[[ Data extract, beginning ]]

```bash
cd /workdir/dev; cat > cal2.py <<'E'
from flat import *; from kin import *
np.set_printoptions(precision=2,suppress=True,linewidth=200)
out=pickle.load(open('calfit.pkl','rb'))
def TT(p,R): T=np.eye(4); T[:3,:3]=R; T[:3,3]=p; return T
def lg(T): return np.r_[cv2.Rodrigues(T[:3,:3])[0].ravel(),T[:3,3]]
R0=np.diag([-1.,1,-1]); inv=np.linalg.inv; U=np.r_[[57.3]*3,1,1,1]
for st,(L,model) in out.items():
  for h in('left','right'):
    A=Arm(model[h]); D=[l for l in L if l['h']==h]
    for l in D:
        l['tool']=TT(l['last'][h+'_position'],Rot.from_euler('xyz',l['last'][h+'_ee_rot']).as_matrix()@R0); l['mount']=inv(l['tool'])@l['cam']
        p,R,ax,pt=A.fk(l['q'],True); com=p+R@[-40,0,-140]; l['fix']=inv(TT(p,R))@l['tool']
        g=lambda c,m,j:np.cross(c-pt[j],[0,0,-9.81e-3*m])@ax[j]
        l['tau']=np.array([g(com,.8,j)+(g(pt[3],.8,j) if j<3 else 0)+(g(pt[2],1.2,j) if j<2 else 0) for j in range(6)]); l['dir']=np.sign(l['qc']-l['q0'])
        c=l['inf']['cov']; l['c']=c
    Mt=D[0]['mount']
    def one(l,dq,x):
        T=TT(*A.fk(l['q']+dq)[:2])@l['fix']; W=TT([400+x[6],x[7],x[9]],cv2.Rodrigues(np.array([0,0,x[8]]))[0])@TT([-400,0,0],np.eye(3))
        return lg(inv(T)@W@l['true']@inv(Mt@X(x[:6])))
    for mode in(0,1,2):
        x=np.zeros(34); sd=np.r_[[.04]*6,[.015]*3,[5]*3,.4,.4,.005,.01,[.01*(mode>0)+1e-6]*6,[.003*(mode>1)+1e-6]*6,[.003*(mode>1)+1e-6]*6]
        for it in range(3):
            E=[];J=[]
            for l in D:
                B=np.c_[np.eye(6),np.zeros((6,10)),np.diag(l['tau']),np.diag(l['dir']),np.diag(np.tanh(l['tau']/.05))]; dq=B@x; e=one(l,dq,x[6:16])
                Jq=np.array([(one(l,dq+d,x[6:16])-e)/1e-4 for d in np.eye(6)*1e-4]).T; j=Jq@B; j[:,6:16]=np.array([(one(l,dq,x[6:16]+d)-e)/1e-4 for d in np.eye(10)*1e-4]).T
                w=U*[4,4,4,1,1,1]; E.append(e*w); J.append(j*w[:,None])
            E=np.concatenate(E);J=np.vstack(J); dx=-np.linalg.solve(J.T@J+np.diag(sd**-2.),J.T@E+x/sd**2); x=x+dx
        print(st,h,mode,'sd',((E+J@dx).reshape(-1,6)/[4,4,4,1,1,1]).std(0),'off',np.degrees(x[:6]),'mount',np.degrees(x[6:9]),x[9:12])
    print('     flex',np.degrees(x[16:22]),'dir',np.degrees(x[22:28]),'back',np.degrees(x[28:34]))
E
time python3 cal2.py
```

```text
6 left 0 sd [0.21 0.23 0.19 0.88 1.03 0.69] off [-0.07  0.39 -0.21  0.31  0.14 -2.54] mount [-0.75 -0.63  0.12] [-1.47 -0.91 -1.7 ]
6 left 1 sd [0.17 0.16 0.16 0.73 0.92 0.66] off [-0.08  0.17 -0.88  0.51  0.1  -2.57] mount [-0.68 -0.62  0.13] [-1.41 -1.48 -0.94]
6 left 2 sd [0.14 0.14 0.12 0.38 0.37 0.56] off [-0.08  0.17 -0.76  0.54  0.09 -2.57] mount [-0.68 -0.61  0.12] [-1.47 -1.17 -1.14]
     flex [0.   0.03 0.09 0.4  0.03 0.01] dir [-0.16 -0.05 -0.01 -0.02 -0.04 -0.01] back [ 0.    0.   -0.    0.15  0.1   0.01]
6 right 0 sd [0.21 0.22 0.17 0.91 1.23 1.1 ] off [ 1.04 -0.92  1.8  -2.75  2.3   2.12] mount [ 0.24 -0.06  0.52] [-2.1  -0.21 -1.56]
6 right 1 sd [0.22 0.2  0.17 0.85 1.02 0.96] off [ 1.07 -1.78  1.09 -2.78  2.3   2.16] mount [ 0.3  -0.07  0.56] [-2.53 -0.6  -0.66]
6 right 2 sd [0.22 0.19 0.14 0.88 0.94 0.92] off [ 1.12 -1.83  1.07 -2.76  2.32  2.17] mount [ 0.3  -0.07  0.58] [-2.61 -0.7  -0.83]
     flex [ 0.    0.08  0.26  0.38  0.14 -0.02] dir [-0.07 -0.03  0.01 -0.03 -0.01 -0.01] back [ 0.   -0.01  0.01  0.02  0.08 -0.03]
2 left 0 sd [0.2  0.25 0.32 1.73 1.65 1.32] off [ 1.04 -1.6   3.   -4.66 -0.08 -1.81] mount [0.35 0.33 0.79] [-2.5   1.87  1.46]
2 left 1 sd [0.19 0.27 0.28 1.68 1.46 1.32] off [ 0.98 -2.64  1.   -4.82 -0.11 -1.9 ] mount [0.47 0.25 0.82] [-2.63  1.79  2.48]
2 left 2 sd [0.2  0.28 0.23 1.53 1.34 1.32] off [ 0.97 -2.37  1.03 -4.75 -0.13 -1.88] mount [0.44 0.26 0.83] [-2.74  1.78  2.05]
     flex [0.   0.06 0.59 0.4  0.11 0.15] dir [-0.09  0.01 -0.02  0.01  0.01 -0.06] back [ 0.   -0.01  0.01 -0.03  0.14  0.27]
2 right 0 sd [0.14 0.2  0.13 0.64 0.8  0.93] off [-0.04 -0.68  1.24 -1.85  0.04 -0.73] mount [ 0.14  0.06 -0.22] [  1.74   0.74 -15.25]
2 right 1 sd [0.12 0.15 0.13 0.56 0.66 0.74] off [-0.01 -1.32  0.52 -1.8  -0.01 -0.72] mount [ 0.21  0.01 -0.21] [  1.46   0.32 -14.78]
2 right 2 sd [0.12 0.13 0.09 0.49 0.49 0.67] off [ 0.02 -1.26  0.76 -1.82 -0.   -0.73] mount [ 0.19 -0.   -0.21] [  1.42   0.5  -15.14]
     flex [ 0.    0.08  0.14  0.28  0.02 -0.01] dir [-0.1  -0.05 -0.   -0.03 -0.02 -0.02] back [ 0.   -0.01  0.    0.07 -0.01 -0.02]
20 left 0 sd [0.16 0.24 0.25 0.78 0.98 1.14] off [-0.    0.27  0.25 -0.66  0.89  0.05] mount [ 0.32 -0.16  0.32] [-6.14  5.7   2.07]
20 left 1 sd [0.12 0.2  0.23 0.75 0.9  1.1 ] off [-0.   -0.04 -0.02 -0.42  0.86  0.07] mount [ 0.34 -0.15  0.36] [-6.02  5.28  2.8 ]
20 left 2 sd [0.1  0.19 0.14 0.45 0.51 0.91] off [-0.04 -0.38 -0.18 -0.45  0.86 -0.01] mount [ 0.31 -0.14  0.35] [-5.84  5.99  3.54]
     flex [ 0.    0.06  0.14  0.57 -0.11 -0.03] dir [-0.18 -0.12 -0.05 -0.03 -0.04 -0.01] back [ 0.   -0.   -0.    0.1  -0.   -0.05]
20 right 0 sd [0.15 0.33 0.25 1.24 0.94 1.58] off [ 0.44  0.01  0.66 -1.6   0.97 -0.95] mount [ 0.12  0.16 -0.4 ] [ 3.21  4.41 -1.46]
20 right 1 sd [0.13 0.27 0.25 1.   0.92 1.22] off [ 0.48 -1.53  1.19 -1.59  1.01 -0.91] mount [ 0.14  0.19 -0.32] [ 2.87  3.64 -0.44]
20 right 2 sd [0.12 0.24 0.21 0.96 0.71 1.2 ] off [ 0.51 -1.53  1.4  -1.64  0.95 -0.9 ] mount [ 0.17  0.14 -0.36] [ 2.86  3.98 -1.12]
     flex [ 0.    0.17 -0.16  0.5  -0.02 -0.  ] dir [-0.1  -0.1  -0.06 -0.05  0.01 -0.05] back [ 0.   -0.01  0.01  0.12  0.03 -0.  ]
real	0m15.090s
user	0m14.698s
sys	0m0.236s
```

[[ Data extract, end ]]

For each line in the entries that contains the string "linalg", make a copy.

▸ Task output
R0=np.diag([-1.,1,-1]); inv=np.linalg.inv; U=np.r_[[57.3]*3,1,1,1]
            E=np.concatenate(E);J=np.vstack(J); dx=-np.linalg.solve(J.T@J+np.diag(sd**-2.),J.T@E+x/sd**2); x=x+dx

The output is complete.